Dr. Pitman also is planning a study with Karim Nader, Ph.D., a neuroscientist at McGill University in Montreal, in which they will reactivate traumatic memories of PTSD patients and measure the ability of propranolol to reduce the subsequent strength of the memories.

Other physicians have their eyes on the use of selective serotonin reuptake inhibitors (SSRIs) for PTSD prevention.

At Massachusetts General, Mark Pollack, M.D., is testing Lexapro (escitalopram) “at the next potential point of intervention”—in patients who, within a few weeks after trauma, are experiencing acute stress symptoms but do not meet the full criteria for PTSD.

The hope is that the drugs will help interrupt the cycle of increased arousal and anxiety that may presage full-blown PTSD, said Dr. Pollack, director of the hospital's Anxiety and Traumatic Stress Disorders Program. SSRIs are often used (with moderate success) to treat syndromal PTSD.

Physicians at the Center for the Study of Traumatic Stress at the Uniformed Health Services University of the Health Sciences in Bethesda, Md., have started a similar study, administering an SSRI to car accident victims days to several weeks after the event. Robert Ursano, M.D., who chairs the department of psychiatry at the university, is optimistic enough to say that “PTSD may be the first psychiatric illness that we–ll be able to prevent.”

Investigators are also encouraged by pharmacologic studies aimed at enhancing the process of fear extinction and making it a better adjunct to psychotherapy. One drug of interest is d-cycloserine, which enhances the activity of a protein in the amygdala that is important for fear extinction.

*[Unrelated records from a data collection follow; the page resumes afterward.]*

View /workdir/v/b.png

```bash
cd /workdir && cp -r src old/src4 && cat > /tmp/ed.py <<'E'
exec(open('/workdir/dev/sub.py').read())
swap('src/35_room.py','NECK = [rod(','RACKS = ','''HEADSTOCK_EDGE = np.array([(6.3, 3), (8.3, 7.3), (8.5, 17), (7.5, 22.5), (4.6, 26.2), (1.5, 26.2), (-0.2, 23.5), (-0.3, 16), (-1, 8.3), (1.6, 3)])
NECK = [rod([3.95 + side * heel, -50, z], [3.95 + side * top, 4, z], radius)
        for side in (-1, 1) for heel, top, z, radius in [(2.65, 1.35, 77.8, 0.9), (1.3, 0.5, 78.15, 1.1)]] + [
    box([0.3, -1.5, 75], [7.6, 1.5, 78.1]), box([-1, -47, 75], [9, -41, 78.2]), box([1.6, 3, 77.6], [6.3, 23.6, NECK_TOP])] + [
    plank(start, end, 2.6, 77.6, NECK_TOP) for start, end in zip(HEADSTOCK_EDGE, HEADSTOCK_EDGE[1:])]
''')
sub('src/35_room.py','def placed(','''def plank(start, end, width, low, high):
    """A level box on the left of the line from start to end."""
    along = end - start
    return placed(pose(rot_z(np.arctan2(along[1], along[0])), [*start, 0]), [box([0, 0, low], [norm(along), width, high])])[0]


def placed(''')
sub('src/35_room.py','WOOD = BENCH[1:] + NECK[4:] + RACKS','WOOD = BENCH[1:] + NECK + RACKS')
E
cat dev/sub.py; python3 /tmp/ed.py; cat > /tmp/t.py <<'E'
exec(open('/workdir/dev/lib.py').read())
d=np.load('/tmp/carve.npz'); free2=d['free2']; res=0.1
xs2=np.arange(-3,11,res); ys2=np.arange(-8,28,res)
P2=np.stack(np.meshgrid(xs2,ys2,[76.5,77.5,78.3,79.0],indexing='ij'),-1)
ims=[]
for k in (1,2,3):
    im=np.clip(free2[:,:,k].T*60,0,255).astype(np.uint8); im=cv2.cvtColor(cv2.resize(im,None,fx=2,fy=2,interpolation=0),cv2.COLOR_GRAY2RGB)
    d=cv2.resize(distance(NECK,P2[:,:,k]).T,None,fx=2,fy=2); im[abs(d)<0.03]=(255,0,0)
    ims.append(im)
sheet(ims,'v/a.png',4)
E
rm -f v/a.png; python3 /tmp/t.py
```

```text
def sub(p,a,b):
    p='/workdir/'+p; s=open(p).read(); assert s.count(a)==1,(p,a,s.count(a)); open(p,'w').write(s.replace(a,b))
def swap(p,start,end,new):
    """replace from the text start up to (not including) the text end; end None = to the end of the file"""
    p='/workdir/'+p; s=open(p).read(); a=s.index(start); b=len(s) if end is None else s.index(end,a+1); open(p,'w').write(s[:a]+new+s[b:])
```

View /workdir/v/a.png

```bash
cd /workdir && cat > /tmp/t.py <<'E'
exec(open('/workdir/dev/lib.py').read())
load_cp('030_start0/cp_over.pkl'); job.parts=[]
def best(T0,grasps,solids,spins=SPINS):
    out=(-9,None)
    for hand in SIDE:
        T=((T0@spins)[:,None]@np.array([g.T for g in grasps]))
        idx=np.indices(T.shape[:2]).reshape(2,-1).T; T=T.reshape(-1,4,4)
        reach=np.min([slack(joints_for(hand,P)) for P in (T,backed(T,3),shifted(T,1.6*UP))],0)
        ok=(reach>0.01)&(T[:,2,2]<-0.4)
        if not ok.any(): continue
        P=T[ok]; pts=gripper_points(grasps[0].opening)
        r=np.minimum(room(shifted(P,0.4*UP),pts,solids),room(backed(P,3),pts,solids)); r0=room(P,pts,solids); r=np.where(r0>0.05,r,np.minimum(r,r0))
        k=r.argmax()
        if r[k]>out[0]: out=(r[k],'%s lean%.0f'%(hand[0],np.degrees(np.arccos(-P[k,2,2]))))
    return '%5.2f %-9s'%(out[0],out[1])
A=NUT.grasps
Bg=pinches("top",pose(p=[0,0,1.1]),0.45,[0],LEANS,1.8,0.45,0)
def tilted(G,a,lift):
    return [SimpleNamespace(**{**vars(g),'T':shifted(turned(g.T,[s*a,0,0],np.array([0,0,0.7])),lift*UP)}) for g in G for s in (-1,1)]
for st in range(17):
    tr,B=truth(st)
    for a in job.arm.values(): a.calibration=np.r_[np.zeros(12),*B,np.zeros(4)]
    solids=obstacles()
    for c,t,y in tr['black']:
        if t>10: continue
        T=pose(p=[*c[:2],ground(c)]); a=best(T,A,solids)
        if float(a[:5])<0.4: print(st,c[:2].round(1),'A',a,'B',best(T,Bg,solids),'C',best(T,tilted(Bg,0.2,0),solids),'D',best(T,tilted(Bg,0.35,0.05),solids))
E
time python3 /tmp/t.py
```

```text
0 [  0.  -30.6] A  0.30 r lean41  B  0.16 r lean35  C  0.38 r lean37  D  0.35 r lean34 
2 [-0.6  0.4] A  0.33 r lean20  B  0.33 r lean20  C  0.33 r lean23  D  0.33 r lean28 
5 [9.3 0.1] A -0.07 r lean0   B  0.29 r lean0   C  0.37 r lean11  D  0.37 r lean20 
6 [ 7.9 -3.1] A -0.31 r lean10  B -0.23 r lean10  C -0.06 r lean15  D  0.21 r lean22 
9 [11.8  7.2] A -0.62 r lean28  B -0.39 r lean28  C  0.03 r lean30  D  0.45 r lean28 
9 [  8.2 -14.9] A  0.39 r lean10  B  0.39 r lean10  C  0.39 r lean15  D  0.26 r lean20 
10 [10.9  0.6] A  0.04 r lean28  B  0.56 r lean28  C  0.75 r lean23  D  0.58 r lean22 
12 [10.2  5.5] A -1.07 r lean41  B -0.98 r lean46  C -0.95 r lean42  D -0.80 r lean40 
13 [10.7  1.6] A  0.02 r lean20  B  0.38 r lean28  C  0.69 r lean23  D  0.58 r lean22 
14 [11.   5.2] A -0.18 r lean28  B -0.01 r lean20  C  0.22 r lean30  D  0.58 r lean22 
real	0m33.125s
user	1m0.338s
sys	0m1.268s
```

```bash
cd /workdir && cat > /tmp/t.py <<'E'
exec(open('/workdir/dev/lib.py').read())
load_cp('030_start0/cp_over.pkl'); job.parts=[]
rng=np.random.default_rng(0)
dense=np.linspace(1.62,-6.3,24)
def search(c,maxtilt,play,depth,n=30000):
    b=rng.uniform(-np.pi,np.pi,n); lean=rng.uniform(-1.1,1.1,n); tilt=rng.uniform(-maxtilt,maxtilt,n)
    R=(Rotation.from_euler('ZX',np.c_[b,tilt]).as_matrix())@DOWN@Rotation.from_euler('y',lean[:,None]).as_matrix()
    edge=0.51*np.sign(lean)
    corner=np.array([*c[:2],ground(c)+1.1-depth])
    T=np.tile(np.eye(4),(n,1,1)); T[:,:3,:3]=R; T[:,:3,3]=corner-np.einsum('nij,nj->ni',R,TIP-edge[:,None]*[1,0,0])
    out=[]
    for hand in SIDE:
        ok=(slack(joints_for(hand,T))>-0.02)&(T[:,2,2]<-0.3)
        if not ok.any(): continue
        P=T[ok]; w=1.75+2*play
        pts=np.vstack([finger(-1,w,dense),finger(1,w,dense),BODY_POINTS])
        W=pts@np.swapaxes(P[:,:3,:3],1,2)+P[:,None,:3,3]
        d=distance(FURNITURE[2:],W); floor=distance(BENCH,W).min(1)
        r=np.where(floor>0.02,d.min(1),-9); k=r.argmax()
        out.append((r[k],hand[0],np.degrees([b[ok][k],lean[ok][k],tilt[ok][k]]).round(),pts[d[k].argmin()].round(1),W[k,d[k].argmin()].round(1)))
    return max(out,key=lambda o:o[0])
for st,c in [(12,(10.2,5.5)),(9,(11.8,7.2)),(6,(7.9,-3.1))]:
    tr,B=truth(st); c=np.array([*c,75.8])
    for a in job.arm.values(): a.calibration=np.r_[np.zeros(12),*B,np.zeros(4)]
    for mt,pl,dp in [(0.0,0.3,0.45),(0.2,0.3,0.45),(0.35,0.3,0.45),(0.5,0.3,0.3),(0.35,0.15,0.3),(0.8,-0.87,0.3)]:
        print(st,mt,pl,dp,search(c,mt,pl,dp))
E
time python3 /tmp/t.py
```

A recent study showed that patients with acrophobia who had exposure therapy combined with d-cycloserine had significantly larger reductions in their symptoms than patients who received placebo (Arch. Gen. Psychiatry 2004;61:1136–44).

Cycloserine could show similar effects for PTSD, said Michael Davis, Ph.D., professor of psychiatry and behavioral sciences at Emory University, Atlanta. “I–m not sure how good propranolol will be in the long run,” he said. “If you're trying to get rid of really traumatic fear memories, you need something to block not only the active recollection [of the event], but also the associated fear.

Small Studies of Propranolol Set Scene

Dr. Pitman's initial study of propranolol is one of two small pilot studies that looked at use of the drug shortly after a traumatic event.

Forty-one patients were randomized in the emergency department at Massachusetts General Hospital to begin—within 6 hours of a traumatic event—a 10-day course of propranolol (40 mg four times daily) or placebo. Eighteen of the 41 received propranolol.

Patients in the double-blind study were instructed to return 1 and 3 months later for assessment with the Clinician-Administered PTSD Scale (CAPS). At the 3-month follow-up, investigators also measured patients' physiologic responses during script-driven imagery of the traumatic event.

At 1 month, the PTSD rate was 30% in the placebo group (6 of 20 patients who returned for follow-up) and 18% (2 of 11 who returned) in the propranolol group. At 3 months, the CAPS scores did not differ. However, the psychophysiologic testing results suggested that propranolol had an impact. None of the 8 propranolol patients who participated, but 6 of the 14 participating placebo patients, were physiologic responders, reported Dr. Pitman and his associates (Biol. Psychiatry 2002;51:189–92).

In a second, nonrandomized study of patients treated in the emergency departments of two hospitals in France, 11 patients received propranolol for 7 days (40 mg three times daily), with the first dose administered 2–20 hours after the trauma and with a taper period of 8–12 days; they were compared with 8 patients who refused propranolol but agreed to participate.

PTSD rates, as well as PTSD symptom scores, were higher in the patients who refused the drug (3 of 8) than in patients who took it (1 of 11), reported Guillaume Vaiva, M.D., of the University of Lille (France), and his associates (Biol. Psychiatry 2003;54:947–9).

“The French study showed a significant reduction of PTSD symptoms—we only found a significant trend,” Dr. Pitman said.